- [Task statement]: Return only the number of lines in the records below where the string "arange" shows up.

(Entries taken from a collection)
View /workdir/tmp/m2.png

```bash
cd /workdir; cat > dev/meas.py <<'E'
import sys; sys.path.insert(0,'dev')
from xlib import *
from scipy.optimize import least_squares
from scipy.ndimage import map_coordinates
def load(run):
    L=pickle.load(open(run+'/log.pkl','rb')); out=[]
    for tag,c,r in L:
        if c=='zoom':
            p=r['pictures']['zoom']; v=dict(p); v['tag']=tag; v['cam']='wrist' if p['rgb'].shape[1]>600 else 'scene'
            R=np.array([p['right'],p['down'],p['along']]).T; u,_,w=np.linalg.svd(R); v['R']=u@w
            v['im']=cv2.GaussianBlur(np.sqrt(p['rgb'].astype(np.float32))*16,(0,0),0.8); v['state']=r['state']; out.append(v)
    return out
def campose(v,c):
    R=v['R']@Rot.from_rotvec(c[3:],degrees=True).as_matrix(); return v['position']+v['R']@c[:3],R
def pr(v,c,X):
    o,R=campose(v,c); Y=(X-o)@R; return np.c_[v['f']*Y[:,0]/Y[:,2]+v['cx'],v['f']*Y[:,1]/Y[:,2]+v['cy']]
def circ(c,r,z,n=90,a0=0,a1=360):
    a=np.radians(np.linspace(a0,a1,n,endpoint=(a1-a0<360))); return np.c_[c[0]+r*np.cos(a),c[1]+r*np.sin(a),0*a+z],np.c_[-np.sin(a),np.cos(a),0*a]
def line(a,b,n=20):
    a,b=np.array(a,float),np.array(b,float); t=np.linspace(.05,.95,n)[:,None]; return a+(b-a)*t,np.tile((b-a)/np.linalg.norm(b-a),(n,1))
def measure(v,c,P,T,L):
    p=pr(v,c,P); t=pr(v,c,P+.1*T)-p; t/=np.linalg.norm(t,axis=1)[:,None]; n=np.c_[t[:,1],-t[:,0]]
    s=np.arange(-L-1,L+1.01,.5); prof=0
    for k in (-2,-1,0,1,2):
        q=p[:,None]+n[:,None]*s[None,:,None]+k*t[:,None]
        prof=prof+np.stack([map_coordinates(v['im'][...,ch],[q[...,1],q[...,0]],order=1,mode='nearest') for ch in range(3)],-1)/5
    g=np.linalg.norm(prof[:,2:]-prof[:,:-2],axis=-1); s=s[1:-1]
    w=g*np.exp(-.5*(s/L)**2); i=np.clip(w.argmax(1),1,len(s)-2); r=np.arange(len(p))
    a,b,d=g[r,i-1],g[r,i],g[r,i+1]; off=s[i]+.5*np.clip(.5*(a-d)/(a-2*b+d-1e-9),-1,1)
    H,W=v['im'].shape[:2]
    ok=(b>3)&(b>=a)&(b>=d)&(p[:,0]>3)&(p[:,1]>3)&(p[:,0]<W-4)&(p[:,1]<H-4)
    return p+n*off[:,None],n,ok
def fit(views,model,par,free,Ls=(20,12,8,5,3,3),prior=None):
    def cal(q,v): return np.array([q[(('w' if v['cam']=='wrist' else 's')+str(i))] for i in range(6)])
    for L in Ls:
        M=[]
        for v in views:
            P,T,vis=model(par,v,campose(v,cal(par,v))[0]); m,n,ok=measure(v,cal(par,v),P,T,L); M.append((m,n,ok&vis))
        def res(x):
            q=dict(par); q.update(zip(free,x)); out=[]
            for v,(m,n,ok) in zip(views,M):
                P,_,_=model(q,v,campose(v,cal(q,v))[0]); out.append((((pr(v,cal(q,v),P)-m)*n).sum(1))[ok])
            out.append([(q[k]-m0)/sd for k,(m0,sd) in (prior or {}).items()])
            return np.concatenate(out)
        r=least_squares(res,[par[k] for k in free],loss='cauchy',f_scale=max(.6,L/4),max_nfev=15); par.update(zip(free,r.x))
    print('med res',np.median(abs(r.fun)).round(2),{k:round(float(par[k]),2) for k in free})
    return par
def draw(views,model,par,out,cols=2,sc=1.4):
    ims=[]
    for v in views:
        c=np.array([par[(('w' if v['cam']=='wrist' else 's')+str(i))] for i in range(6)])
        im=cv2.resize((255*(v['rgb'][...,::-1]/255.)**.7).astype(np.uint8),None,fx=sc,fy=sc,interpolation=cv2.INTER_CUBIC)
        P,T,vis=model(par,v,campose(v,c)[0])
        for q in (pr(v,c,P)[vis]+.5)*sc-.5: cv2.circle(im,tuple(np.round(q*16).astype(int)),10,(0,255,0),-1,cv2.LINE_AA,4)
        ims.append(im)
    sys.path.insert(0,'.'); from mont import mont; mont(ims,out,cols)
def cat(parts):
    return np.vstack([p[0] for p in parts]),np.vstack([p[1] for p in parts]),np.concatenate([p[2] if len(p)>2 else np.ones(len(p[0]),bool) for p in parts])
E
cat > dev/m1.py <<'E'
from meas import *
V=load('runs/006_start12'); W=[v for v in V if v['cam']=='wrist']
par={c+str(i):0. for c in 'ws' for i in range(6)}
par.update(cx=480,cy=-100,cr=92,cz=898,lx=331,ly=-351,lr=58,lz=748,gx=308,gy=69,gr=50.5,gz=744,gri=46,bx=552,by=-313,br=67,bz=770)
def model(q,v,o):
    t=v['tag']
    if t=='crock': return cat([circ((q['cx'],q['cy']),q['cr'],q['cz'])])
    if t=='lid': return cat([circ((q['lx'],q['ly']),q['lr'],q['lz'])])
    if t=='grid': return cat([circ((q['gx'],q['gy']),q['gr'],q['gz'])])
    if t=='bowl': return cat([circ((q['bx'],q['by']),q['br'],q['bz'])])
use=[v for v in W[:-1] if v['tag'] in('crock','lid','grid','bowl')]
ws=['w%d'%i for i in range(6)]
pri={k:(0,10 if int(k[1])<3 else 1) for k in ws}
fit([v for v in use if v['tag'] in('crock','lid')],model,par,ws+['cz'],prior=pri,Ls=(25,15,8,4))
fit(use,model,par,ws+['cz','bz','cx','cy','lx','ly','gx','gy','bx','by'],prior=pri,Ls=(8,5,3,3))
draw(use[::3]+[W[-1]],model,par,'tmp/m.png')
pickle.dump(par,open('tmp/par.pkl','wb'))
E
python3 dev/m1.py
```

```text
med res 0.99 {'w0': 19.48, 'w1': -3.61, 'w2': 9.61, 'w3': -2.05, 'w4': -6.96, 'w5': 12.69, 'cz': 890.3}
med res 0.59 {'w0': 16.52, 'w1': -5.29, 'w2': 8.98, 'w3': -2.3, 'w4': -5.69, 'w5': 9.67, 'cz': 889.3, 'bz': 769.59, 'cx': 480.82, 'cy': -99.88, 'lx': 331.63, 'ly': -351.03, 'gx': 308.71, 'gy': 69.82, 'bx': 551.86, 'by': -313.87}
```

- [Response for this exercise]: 2